Spitex Muttenz schliesst die Pflegewohnung Seminarstrasse per 30. November dieses Jahres.

• Die Schweizerischen Rheinhäfen (SRH) verkaufen ihren Anteil an der Rheinhafen-Gesellschaft Weil am Rhein an die Stadt Weil am Rhein.

• Das Rote Kreuz Basel eröffnet am 11. August einen neuen Secondhand-Kleiderladen im Kleinbasel, konkret: am Claraplatz.

• Der 47-jährige Ökonom Michael Harr, verheiratet und Vater zweier Kinder, übernimmt ab 1. August die Geschäftsleitung der Pro Senectute beider Basel.

• Die Basler Regierung legte die Abgeltung der Staatsgarantie durch die Basler Kantonalbank (BKB) für die Jahre 2017 bis 2020 auf jährlich 8,8 Millionen Franken fest.

• Mit Datum vom 1. Juli wird die Kunstkommission für das Kunstmuseum Basel vom Rechts-Professor Felix Uhlmann präsidiert, der den langjährigen Vorsitzenden Peter Mosimann ablöst.
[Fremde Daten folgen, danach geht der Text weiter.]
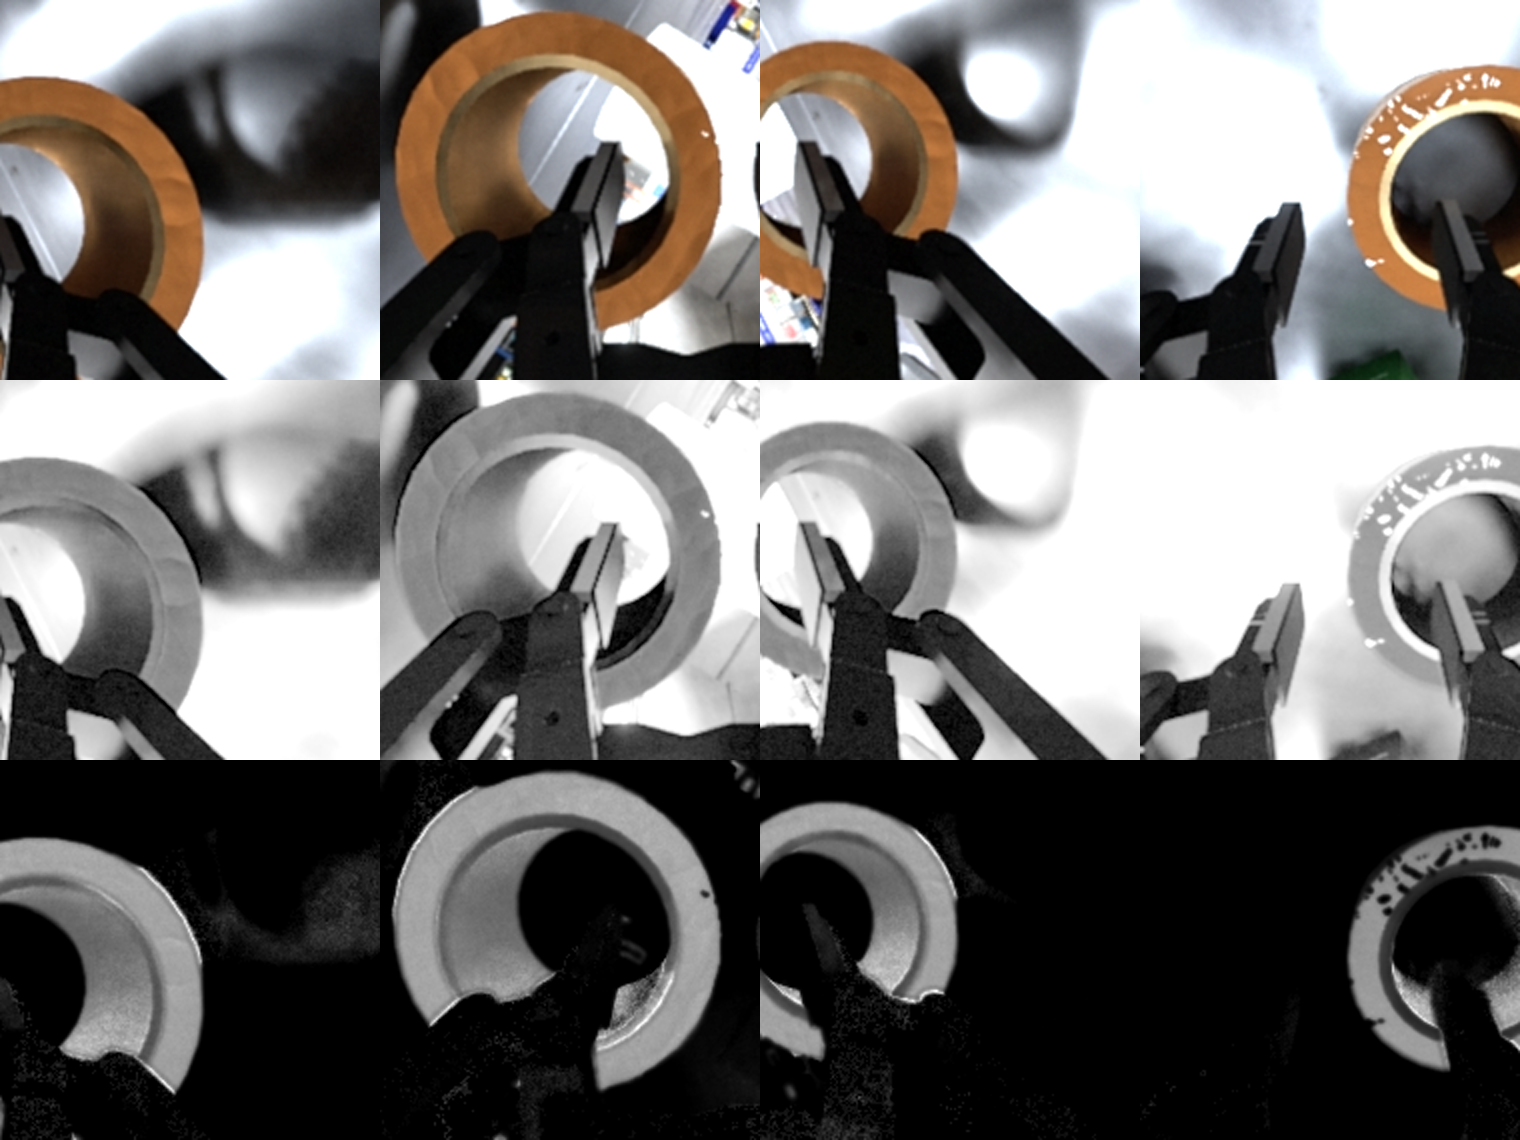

• Die Basler Regierung hat der Bau- und Finanzgesellschaft Zum Greifen AG den Zuschlag für Bau und den Betrieb eines neuen Quartierparkings unter dem Landhof-Areal erteilt.

• Die von der UNICEF erst kürzlich rezertifizierte "kinderfreundliche Gemeinde" Riehen gibt ihr Wissen an 40 Bürgermeister aus Südkorea weiter, die die Basler Landgemeinde besuchen.

• Da der Vereinszweck erfüllt sei, hat die Generalversammlung den "Verein Kunschti Eglisee" am 16. Juni mit 30 zu 4 Stimmen aufgelöst.

• Nationalrat Christoph Eymann, der ehemalige Vorsteher des Basler Erziehungsdepartements, wurde als neues Mitglied in den Verwaltungsrat des Karger Verlags gewählt.

• Der Kanton Basel-Stadt führt eine neue, zusammenhängende Fussgängerorientierung ein, mit der sich ortsunkundige Gäste, aber auch Einheimische in Basel künftig durch neue Stadtpläne auf Stelen besser zurechtfinden sollen.

• Die kantonale Volksinitiative "Recht auf Wohnen" wurde mit bisher 3'188 gültigen Stimmen der Basler Staatskanzlei überreicht.

• Der Therwiler Gemeindepräsident Reto Wolf löst kommenden September Elisabeth Schneider-Schneiter im Präsidium der "Starken Region Basel/Nordwestschweiz" ab.

Dominik Prétôt, der frühere CEO von Telebasel, wird per 1. Januar 2018 mit einem 50 Prozent-Pensum neuer Informations-Beauftragter der Römisch-katholischen Landeskirche Baselland.